= Thakur Ram Singh =

Thakur Ram Singh

Thakur Ram Singh (16 February 1915 – 6 September 2010) was a veteran Rashtriya Swayamsevak Sangh (RSS) pracharak from Himachal Pradesh, India, and the inspiration behind the Akhil Bharatiya Itihas Sankalan Yojana. He headed the Itihas Sankalan Samiti (history compilation wing) of the RSS. He was given the responsibility of leading the Akhil Bharatiya Itihas Sankalan Yojana in 1988. He started this work under the guidance of veteran RSS pracharak Moropant Pingle, who had a major role in founding this project.

==Early life and education==
Born on February 16, 1915, at Jhandavi village under Hamirpur district of Himachal Pradesh. Thakur Ramsingh became a swayamsevak in 1941 while doing MA (History) from FC College of Lahore. He topped the college in final year exams of MA in 1942 and was presented a gold medal for it. Keeping in view his extraordinary talent, the college principal had then offered him the lecturership in the same college. But he politely rejected the offer and became an RSS pracharak.

==Life as a pracharak==
In 1942, a total of 58 workers had become pracharaks from Lahore alone. The then prant pracharak Shri Madhavrao Mule deputed Thakur Ramsingh in Kangra district. After two years, he was given the responsibility of vibhag pracharak of Amritsar in 1944. At that time Gurdaspur, Sialkot, Kangra, Chamba, Mandi, Suket and Bilaspur were also part of Amritsar Vibhag. Since the Prant Sangh Karyalaya of Punjab was shifted from Lahore to Jalandhar due to Partition in 1947, Thakur Ramsingh also shifted to Jalandhar. When Madhavrao Muleji was jailed in 1948 due to ban on RSS, the work of Punjab Zone was assigned to Shri Bhai Mahavir and Thakur Ramsingh was told to assist him. In 1949, Shri Bala Saheb Deoras called Ramsinghji to Calcutta. The planning was to expand the Sangh work in north-eastern states. Shri Ganga Bishan, Shri Baburao Paldhikar and Shri Agarkar were also called for the same meeting where M. S. Golwalkar gave the responsibility of Assam Prant to Ramsingh. He efficiently held this responsibility for 22 years from 1949 to 1971. After that he was appointed sahprant pracharak of Punjab. Later, he rose to become uttar kshetra pracharak also.

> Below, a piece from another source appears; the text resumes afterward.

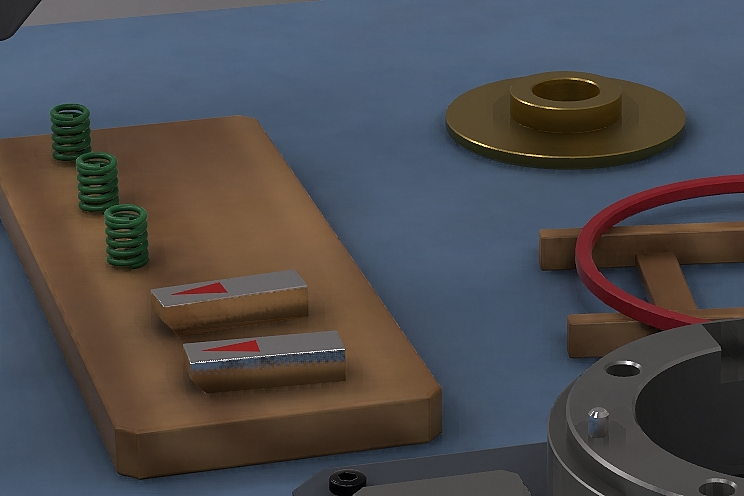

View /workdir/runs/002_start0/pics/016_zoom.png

Thakur Ramsingh was given the responsibility of Akhil Bharatiya Itihas Sankalan Yojana in 1988. He started this work under the guidance of veteran pracharak Moropant Pingle who was basically the founder of this project. He was unanimously elected national president of Akhil Bharatiya Itihas Sankalan Yojana at the second national convention held at Warangal in Andhra Pradesh in 1992. It was a big challenge for him but he accepted the challenge and started the work from Delhi. All his activities in Akhil Bharatiya Itihas Sankalan Yojana were focused on knowing the real history of the country. He inspired many historians, scholars and senior workers for this objective and very shortly expanded the work in different parts of the country. He was successful in associating many scholars, historians and intellectual with the Yojana. He conducted four national seminars in Himachal Pradesh on human creation in Vaivastar Manvantar, social system, invasion of Sikandar on India and his killing by Dogra warriors in Jammu region, Maharaja Sansar Chand and on many other important topics. It is due to the inspiration of Thakur Ramsingh and the efforts of Akhil Bharatiya Itihas Sankalan Yojana that Thakur Jagdevchand Memorial Research Institute was formed at Neri in Hamirpur district. Ramsingh was its founder patron. Many important projects have already been started at this Institute.

Despite growing age and sickness, he remained active like a warrior throughout his life. Just one month back on August 5 he returned from Neri to Ludhiana and participated in a function organized to start a Rs 197 crore history writing project at the National Hamir Museum. Even being at the hospital in Ludhiana he called Shri Vijay Naddha on July 23 and gave him some handwritten facts about the Indian calendar for the Museum. At the later stage of his life, he was completely dedicated to the cause of history and discussed only about the project. Even at the time of being shifted to Ludhiana hospital from Hamirpur he was discussing about the project only.